Isn’t this what you want? Isn’t this what a “best friend” is supposed to do? Can’t you see that my life doesn’t revolve around him, or his jokes or his song for you, or his day well spent!? Really? Can’t you see that? All this while, I hear these things and all I can sense is that same thought in my head over and over again, that I love this girl. The only thing, the only fancy that remains the same is that of you with me. Tides change, rocks break, fire dies, minds rust, fancies change with a glow in your eyes, but all that I am reduced to is that person holding the phone smiling because you are; agreeing to you believing that God exists, even though I sing you to sleep, cutting the phone to an empty silence, the sound of your breath, more precious than anything on this planet, or even away from it.
What I learn the next day breaks my heart.

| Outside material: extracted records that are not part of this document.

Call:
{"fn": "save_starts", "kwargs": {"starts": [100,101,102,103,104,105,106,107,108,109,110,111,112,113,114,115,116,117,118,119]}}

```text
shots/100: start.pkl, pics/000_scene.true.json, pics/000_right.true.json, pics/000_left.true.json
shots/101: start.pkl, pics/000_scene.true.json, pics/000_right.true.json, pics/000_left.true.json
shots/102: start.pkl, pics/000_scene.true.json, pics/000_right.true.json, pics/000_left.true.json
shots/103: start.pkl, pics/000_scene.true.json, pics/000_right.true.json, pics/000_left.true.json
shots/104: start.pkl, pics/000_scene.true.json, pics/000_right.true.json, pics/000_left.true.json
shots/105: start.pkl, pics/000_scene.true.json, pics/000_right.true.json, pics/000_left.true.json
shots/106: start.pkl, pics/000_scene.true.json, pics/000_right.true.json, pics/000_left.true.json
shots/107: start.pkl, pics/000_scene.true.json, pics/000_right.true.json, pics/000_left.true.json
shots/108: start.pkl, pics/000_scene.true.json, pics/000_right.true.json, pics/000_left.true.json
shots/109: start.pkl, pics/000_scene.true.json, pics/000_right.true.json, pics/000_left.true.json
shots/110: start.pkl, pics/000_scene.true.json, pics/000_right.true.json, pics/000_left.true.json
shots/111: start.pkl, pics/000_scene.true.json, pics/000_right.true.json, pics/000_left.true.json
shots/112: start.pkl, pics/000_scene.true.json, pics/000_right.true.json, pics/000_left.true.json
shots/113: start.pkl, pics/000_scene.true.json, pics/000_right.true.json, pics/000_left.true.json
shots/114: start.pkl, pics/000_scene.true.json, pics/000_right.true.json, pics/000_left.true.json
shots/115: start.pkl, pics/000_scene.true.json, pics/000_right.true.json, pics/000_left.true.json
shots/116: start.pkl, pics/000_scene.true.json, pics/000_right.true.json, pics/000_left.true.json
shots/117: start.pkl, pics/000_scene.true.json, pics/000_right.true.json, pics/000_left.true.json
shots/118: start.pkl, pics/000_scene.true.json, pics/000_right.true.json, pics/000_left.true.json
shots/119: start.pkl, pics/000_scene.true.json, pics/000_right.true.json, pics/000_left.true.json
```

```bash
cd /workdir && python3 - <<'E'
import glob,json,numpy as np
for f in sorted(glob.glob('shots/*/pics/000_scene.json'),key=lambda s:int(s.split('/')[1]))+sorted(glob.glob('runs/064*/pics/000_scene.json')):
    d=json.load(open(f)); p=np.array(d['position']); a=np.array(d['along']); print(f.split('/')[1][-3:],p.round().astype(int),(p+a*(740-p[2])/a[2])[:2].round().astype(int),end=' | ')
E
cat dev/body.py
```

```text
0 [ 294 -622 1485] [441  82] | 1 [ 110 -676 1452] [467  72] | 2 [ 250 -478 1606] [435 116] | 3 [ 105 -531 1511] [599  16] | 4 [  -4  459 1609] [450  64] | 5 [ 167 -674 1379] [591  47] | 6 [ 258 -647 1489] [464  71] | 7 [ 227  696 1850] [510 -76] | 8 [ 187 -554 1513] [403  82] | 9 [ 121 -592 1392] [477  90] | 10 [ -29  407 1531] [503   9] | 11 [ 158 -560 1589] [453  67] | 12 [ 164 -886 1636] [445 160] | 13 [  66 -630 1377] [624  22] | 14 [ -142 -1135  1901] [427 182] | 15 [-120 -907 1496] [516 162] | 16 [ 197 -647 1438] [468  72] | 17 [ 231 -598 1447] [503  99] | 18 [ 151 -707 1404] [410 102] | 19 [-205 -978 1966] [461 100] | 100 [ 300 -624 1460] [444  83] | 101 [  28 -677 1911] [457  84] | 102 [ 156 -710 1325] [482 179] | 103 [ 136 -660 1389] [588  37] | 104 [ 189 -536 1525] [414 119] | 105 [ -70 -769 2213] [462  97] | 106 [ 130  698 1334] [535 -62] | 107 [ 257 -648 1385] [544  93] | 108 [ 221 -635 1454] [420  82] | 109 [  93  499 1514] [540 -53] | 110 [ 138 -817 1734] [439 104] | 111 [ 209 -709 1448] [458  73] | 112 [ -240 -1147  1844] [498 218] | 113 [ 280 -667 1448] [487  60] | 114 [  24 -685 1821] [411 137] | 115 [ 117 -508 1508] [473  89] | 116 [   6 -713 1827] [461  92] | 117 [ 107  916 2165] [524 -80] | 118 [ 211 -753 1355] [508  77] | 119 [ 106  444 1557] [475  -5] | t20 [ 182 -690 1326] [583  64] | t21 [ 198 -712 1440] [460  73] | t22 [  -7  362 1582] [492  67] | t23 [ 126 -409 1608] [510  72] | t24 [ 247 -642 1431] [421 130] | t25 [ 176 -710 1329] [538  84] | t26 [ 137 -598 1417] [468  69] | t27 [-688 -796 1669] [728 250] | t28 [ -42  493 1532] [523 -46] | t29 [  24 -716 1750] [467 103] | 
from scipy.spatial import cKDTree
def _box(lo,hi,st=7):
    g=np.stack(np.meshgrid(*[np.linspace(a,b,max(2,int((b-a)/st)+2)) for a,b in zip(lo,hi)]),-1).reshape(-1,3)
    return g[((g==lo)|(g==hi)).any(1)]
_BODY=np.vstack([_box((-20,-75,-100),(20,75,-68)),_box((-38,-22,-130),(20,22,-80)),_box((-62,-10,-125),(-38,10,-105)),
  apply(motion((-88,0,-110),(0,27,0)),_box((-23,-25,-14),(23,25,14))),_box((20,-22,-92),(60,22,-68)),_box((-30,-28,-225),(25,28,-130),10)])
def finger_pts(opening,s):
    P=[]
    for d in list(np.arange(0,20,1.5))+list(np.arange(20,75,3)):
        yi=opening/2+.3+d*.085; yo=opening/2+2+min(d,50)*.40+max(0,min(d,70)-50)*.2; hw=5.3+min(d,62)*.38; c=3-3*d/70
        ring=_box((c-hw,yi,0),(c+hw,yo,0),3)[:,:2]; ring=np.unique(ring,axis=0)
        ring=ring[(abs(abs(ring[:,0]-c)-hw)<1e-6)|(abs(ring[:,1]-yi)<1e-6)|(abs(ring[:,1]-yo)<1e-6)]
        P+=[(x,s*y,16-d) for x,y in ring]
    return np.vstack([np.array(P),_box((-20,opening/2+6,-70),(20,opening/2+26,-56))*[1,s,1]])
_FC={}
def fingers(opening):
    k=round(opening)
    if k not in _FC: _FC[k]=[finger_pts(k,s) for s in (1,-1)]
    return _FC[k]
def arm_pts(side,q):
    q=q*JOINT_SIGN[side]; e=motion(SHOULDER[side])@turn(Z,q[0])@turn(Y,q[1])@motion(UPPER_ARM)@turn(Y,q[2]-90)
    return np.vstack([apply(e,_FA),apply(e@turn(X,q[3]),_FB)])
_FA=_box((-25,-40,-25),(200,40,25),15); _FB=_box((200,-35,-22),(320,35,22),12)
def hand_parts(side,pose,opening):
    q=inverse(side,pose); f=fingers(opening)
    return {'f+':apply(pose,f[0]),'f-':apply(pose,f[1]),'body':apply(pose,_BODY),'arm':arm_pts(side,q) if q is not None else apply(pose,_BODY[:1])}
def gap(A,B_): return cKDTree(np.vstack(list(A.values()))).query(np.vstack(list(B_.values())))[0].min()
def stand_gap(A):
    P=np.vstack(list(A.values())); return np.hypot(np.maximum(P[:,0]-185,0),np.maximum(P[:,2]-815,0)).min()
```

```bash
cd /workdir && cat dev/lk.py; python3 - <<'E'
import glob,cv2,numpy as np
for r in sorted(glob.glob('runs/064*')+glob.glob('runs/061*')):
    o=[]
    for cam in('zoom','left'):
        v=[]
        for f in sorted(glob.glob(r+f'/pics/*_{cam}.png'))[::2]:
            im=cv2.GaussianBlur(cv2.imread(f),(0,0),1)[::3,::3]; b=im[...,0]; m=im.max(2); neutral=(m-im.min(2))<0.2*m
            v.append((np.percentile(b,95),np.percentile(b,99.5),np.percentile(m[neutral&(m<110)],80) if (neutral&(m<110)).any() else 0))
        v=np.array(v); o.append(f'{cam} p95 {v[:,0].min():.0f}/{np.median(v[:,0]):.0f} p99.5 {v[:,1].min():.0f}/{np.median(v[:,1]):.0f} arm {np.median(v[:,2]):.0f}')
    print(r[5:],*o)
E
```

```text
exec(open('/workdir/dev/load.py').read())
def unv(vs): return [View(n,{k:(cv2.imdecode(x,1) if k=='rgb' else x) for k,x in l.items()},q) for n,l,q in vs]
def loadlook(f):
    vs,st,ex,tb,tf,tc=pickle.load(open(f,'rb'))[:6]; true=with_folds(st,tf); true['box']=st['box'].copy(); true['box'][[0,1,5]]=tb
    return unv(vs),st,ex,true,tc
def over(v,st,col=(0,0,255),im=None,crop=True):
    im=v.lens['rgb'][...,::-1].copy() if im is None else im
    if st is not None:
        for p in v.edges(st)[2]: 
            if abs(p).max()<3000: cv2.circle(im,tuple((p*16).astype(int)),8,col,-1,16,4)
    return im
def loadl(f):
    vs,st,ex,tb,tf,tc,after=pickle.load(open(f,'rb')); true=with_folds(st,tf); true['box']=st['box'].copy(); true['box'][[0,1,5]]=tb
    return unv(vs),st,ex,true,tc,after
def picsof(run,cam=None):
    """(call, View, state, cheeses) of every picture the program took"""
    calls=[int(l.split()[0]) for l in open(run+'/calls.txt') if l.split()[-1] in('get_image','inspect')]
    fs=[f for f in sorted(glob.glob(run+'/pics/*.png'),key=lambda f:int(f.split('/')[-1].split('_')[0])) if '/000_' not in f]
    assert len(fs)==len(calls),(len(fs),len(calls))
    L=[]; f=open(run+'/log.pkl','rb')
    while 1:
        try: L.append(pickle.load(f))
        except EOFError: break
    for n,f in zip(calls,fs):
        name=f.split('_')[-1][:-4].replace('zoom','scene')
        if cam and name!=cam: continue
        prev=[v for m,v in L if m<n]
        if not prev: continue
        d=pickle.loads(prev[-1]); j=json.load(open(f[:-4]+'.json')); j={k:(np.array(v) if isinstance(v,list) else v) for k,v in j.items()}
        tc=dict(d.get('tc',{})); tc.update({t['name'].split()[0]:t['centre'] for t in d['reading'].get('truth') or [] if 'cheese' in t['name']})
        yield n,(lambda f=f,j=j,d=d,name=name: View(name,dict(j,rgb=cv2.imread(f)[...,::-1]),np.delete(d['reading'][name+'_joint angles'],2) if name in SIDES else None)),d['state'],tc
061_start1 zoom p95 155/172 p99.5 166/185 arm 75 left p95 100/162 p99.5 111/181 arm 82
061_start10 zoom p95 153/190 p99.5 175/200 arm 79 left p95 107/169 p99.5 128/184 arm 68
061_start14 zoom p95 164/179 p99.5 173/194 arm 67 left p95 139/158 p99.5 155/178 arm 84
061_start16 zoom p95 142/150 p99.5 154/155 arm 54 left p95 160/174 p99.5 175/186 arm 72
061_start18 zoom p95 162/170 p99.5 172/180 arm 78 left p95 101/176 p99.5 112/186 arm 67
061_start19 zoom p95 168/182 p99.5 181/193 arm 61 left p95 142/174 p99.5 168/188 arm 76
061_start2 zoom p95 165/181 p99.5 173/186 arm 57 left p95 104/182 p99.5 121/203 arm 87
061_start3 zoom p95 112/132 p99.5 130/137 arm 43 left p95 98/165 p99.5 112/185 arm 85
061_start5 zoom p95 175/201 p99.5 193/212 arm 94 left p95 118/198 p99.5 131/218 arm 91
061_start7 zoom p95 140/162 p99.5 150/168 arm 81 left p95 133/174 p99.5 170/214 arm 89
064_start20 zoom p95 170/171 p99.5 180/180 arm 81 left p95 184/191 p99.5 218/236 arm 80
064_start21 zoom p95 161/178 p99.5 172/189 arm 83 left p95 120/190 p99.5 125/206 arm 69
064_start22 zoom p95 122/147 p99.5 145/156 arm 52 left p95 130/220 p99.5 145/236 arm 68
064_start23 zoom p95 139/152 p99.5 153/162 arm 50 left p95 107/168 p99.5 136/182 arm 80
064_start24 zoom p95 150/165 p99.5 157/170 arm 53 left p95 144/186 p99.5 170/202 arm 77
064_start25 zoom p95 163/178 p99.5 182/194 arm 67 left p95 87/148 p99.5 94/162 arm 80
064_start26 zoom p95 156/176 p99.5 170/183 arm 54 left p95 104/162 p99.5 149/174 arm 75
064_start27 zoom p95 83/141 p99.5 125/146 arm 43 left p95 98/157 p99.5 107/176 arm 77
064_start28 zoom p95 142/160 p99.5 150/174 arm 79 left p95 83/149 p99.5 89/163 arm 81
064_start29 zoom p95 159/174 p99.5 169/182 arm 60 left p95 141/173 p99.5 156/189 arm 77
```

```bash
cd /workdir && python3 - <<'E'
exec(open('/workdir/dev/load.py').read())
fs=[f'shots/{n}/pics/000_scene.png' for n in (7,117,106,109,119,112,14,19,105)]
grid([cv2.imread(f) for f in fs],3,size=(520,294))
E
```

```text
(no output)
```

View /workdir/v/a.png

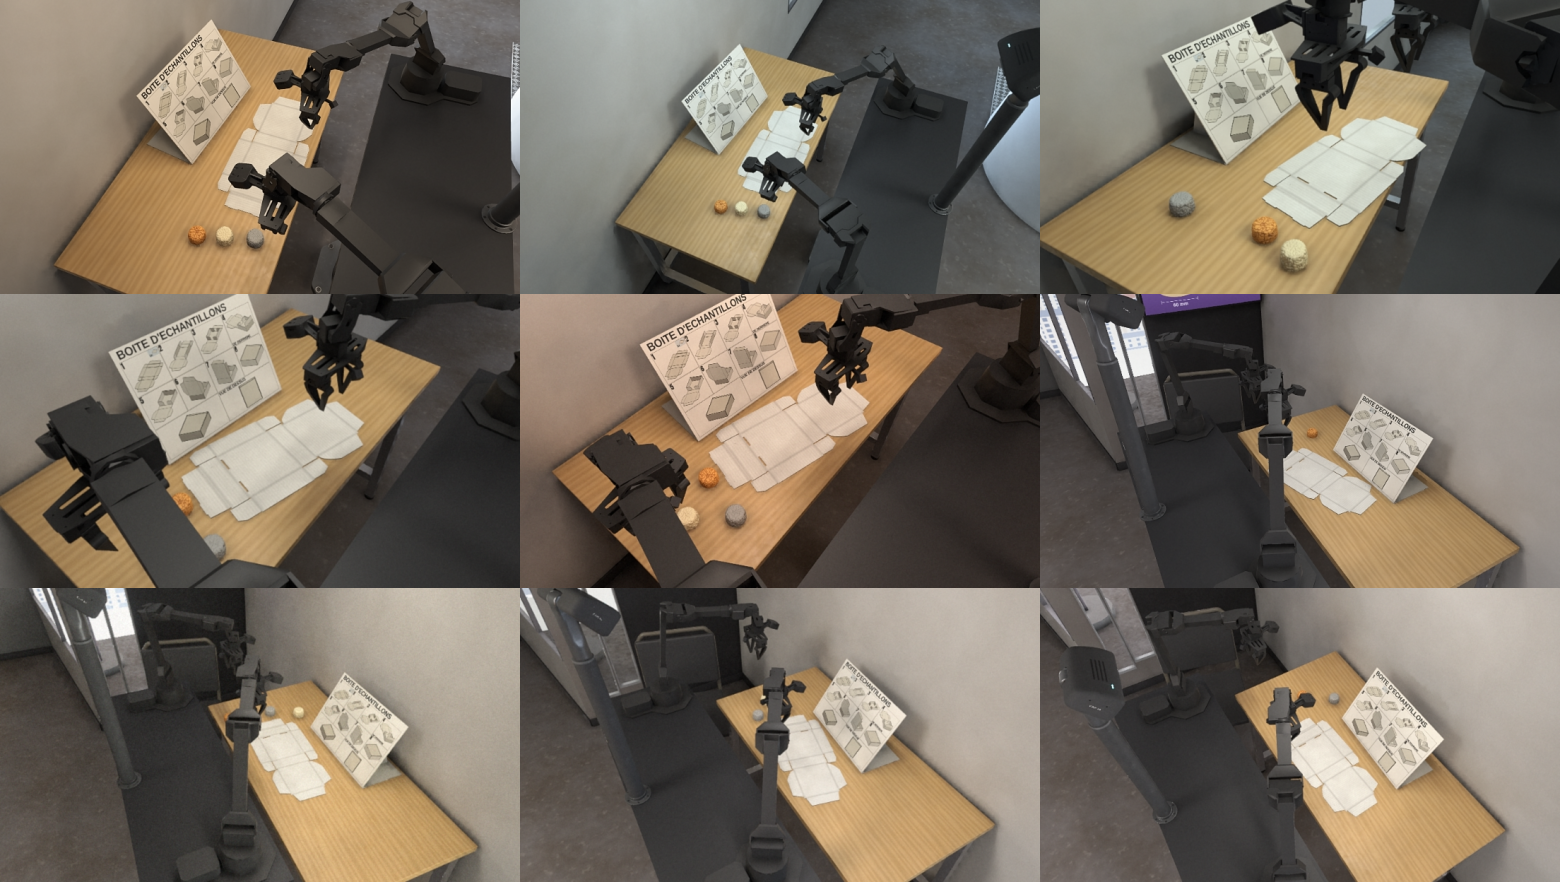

Looks like I’m not enough for you. As the night settled, you woke up after my song, only to call him and talk till sunrise. That’s that. It’s done, right? Why call me up just to tell me that? Again, does my world revolve around him? His morning sickness?
What did you attain by sharing that with me? Too late. Smashed. Broken. The nail has not only been hammered in, but now it’s beginning to cause cracks. Cracks, that nothing you say or do can cement them.
Well in any case, according to you, I enjoy my misery, correct?

I call this Unfinished because I think theres a lot more to come. A lot more to go through. Together.